3.4. Monte-Carlo Simulations

To validate the RegCusp modeling method, we tested it by a series of simulated data with known parameters. We found that the parameter estimates are unbiased with overestimated SEs. This over-dispersion effect is not uncommon in statistical modelling, such as in logistic regression and Poisson regression. To overcome the dispersion issue, we established a bootstrapping resampling method and used as a remedy. We report one scenario in this paper as an illustration.
In this scenario, data are simulated using Equation (6) with σ = 0.5 and n = 300. Two predictors of x1 and x2 are generated from the standard normal distribution with true regression parameter vectors a = (2, 2, 0), b = (2, 0, 2) using Equation (8) with a2 = 0 (implying that x1 is an asymmetry variable) and Equation (9) with b1 = 0 (implying that x2 is a bifurcation variable). This parameterization is used to assess if the RegCusp can correctly identify the role of the two variables while detecting the cusp catastrophe from the simulated data.
Data are generated with 5 steps:
  • Step 1: randomly simulate n = 300 observations for x1 and x2 from the standard normal distribution and for the error term of ε i from normal distribution with mean 0 and standard deviation σ = 0.5;
  • Step 2: calculate α i and β i with Equations (8) and (9) using a = (2, 2, 0) and b = (2, 0, 2) as well as the x1 and x2 from Step 1;
  • Step 3: for each set of α i and β i from Step 2, we solve Equation (7) to obtain Yi. Based on the discussions in Section 3.2, we select one root corresponding to the Maxwell convention which is to minimize V (Yi, α i , β i );
  • Step 4: using Yi from Step 3 and ε i from Step 1, calculate yi based on the Equation (6);
  • Step 5: with the data from Steps 1 to 4, estimate a and b using the maximum likelihood estimation in Equation (11).
The 5-step simulation procedure is repeated 5000 times and the results are summarized in Table 1. In the table columns named as “Mean” and “Med” represent the mean and median of the 5000 simulations. It is obvious that that the RegCsup can correctly identify model parameters since the parameter estimates are very close to the true values of a = (2, 2, 0) and b = (2, 0, 2). The simulation results suggest the unbiasedness from RegCusp.
The unbiased property of the RegCsup model is also true for the estimated σ 2 generated using Equation (6) (mean = median = 0.51 from the 5000 simulations, not presented in the table). The unbiasedness of the point estimates of the RegCusp model is graphically evident in Figure 2 where the first six charts are for the estimated regression parameters and the last charts for σ 2 .
In Table 1, the estimated sampling variance (column “EmpV”) and the average of estimated variance (column “EstV”) for the parameters of a and b were calculated from the 5000 simulations using the gradient Hessian matrix from the likelihood function. The empirical coverage probability (column “ECP”) was also presented in the table. Statistically, the sampling variance (i.e., “EmpV”) should be a consistent estimate of the true variance of the parameters and the estimated variance (i.e., “EstV”) should be close to “EmpV” so that the “ECP” should be close to 95%. A close assessment of the results in Table 1 reveals that the estimates of ECP are less than 95% for all of the parameters, indicating the lack of efficiency of the Hessian matrix for variance estimation. As shown in Figure 2, the distribution of the estimated parameters a and b from the 5000 simulations are highly leptokurtic which indicates that the variance estimation in RegCusp is inadequate and should be re-calibrated. To solve this problem, we resorted to a bootstrapping procedure.
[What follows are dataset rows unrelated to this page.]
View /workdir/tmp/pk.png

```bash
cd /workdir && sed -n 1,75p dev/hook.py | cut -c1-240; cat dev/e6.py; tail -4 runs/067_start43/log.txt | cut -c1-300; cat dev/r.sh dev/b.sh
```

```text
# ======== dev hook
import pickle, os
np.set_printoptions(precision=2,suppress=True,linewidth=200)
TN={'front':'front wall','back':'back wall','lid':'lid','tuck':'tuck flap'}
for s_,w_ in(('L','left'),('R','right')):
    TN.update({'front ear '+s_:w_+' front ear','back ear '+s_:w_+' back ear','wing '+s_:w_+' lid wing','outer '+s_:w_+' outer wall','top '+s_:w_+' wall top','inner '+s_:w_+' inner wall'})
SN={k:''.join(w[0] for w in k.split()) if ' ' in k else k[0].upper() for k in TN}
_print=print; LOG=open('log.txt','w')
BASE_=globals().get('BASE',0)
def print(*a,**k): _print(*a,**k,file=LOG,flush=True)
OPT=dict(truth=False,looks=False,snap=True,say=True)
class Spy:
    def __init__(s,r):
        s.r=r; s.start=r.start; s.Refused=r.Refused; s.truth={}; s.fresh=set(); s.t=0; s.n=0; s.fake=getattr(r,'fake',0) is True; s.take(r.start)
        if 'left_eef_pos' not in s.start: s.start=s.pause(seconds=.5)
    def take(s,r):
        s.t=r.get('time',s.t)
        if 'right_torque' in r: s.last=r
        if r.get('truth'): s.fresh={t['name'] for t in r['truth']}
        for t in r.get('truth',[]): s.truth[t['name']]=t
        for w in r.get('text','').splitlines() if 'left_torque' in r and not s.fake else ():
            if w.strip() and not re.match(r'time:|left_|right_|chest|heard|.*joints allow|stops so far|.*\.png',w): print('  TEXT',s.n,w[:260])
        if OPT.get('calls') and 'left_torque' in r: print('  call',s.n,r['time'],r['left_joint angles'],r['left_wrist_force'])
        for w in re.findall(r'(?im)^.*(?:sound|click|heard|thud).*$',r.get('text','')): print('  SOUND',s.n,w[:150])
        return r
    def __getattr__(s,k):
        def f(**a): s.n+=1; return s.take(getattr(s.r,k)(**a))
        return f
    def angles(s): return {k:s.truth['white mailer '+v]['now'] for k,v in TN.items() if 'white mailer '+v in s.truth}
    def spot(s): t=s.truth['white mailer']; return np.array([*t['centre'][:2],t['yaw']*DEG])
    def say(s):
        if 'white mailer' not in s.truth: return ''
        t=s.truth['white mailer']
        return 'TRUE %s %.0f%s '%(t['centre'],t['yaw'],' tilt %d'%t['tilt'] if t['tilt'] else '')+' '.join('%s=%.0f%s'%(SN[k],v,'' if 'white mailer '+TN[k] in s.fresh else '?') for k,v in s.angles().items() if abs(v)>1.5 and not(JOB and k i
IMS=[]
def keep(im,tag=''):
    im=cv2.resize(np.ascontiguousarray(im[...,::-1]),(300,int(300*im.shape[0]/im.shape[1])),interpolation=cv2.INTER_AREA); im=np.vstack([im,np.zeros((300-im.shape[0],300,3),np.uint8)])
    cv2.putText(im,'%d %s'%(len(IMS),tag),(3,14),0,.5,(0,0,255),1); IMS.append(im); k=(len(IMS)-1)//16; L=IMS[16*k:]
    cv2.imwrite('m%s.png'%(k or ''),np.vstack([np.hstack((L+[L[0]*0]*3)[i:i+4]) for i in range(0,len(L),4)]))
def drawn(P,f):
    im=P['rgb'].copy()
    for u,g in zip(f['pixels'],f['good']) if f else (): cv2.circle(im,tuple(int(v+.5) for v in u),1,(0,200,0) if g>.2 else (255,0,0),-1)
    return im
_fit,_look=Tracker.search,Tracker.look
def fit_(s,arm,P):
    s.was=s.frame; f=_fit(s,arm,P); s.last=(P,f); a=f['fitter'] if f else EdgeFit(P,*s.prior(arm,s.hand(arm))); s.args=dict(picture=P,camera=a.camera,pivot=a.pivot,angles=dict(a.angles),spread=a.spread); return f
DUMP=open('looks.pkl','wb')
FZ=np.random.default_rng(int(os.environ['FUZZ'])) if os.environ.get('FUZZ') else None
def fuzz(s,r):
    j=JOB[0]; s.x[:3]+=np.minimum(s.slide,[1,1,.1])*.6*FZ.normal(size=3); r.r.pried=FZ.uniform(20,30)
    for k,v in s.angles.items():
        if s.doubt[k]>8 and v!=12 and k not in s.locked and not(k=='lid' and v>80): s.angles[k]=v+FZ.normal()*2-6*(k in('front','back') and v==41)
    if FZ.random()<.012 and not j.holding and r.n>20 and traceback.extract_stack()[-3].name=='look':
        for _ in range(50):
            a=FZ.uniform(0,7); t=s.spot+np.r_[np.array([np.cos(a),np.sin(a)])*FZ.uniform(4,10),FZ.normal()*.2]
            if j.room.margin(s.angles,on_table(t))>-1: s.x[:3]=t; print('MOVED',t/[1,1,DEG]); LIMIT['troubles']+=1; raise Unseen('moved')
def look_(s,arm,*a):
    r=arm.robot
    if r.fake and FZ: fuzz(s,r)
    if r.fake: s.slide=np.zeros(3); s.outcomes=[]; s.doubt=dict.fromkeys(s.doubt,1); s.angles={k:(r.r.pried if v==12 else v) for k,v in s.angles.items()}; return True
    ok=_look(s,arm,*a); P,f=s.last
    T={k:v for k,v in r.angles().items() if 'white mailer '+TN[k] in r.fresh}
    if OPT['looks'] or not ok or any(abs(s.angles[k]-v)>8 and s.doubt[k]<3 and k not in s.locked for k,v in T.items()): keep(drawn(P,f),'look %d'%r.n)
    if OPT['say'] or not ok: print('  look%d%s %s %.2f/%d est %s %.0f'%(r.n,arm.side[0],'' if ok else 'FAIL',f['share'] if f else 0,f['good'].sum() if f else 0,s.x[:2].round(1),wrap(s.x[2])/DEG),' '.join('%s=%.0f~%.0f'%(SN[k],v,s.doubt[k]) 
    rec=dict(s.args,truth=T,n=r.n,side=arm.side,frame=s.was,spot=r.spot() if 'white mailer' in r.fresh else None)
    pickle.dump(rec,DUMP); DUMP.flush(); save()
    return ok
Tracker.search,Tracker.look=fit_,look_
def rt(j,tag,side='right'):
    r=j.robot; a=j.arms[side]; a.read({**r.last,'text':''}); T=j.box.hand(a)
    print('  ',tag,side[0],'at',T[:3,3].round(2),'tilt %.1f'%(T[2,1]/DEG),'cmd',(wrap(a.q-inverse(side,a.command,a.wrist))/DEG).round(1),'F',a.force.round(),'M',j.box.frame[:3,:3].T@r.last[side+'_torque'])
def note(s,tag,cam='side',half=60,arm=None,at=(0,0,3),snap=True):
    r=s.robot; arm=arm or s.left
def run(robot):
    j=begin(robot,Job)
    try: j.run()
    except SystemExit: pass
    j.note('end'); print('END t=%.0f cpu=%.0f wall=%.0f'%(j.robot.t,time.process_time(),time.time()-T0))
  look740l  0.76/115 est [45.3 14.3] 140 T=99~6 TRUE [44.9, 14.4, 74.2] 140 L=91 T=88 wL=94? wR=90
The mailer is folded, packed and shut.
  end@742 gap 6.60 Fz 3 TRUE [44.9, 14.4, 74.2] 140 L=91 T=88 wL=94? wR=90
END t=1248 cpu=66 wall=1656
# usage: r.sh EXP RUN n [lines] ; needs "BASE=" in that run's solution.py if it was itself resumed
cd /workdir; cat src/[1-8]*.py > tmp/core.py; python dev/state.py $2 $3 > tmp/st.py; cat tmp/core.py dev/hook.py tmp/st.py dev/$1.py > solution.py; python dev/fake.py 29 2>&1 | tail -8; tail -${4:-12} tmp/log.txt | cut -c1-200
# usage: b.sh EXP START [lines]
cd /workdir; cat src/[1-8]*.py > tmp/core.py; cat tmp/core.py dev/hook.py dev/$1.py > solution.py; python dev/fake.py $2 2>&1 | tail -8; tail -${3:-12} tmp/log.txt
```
3.5. Boostrapping Re-Sampling for Variance Estimation

Bootstrapping is a resampling procedure used in statistics to estimate variance when the typical Hessian matrix is inadequate. In any typical application for variance estimation, a small number of bootstrap in the range of 200 to 300 are sufficient and we used B = 300, which we found not efficient enough, so we choose B = 500 for illustration.
To correctly estimate the variance using the bootstrap procedure, the 5-step RegCusp simulation in Section 3.4 is now extended to include the sixth step of bootstrapping for a 6-step procedure as follows:
  • Step 1 to Step 5, the same as in Section 3.4;
  • Step 6: bootstrap the data from Step 4 and re-run the estimation Step 5 for B = 500 times to generate a bootstrapping sample.
The bootstrapping sample of size B = 500 can then be used for two purposes:
(1)
to estimate the variances from these 500 samples. With the estimated bootstrapping variance, we can then construct the 95% CI for the parameter. Then the CIs are used to calculate the coverage probability (denoted by “ECP1”).
(2)
to use the B = 500 samples to direct construct the 95% confidence intervals (CI) for each estimate and then the associated coverage probability (denoted by “ECP2”).
Bootstrapping results are summarized in Table 2. Column “EstV” is the estimated variance obtained from the 500 bootstrapping samples. These estimates are now much closer to the empirical variance “EmpV”. Column “ECP1” is the coverage probability using the bootstrapping variance from purpose (1), and the “ECP2” is the coverage probability using the bootstrapping CI from purpose (2). It can be seen from Table 2 that both coverage probabilities (i.e., ECP1 and ECP2) from the proposed bootstrapping method are much closer to 95% than the values obtained without bootstrapping in Table 1. Results in Table 2 indicate that our RegCusp model is valid with regard to both point and interval estimates.

4. Real Data Analysis

4.1. Data Source

To validate our new methods, surveys for an NIH funded project (Award #: R01 MH069229, PI: Stanton and Chen) were analyzed. The project was designed to test an educational HIV prevention program to encourage condom use among Bahamian adolescents [33]. The data were analyzed in a previous study to detect the intervention effect on the intention to use a condom with the SDECusp method [14]. In this study, we use data from the same source to test our RegCusp model in assessing factors other than intervention that may affect self-efficacy of condom use. Participants were public school students in Grade 9. They were randomly assigned to receive either intervention or control conditions. Data were collected in classroom settings using validated questionnaires. Follow-up data at Grade 12 (n = 1790, 40.6% male, mean age = 16.9 years, SD = 0.74) were analyzed.
Condom-use self-efficacy was used as the outcome variable y (mean score = 4.36, SD = 0.80). A total of six items were used to measure condom-use self-efficacy (Cronbach alpha = 0.81). A typical item read, “I could convince my partner that we should use a condom even if he (she) doesn’t want to.” Individual items were measured using a 5-point Likert scale (1 = no, not at all; 2 = probably not; 3 = don’t know/unsure; 4 = probably yes; and, 5 = certainly yes). Mean scores were computed over the six items. Participants who scored higher on the scale had higher self-efficacy to use a condom during sex.
HIV knowledge was used as the asymmetry variable x1 (mean = 14.29, SD = 2.39). Participants were asked 18 true/false questions regarding their knowledge on HIV transmission and prevention. An example question read, “A woman can get HIV if she has anal sex with a man who has HIV”. A participant received one point for each correct answer. Participants with higher total scores were considered more knowledgeable about HIV/AIDS. The score ranged from 0 (no HIV knowledge) to 18 (fully knowledgeable).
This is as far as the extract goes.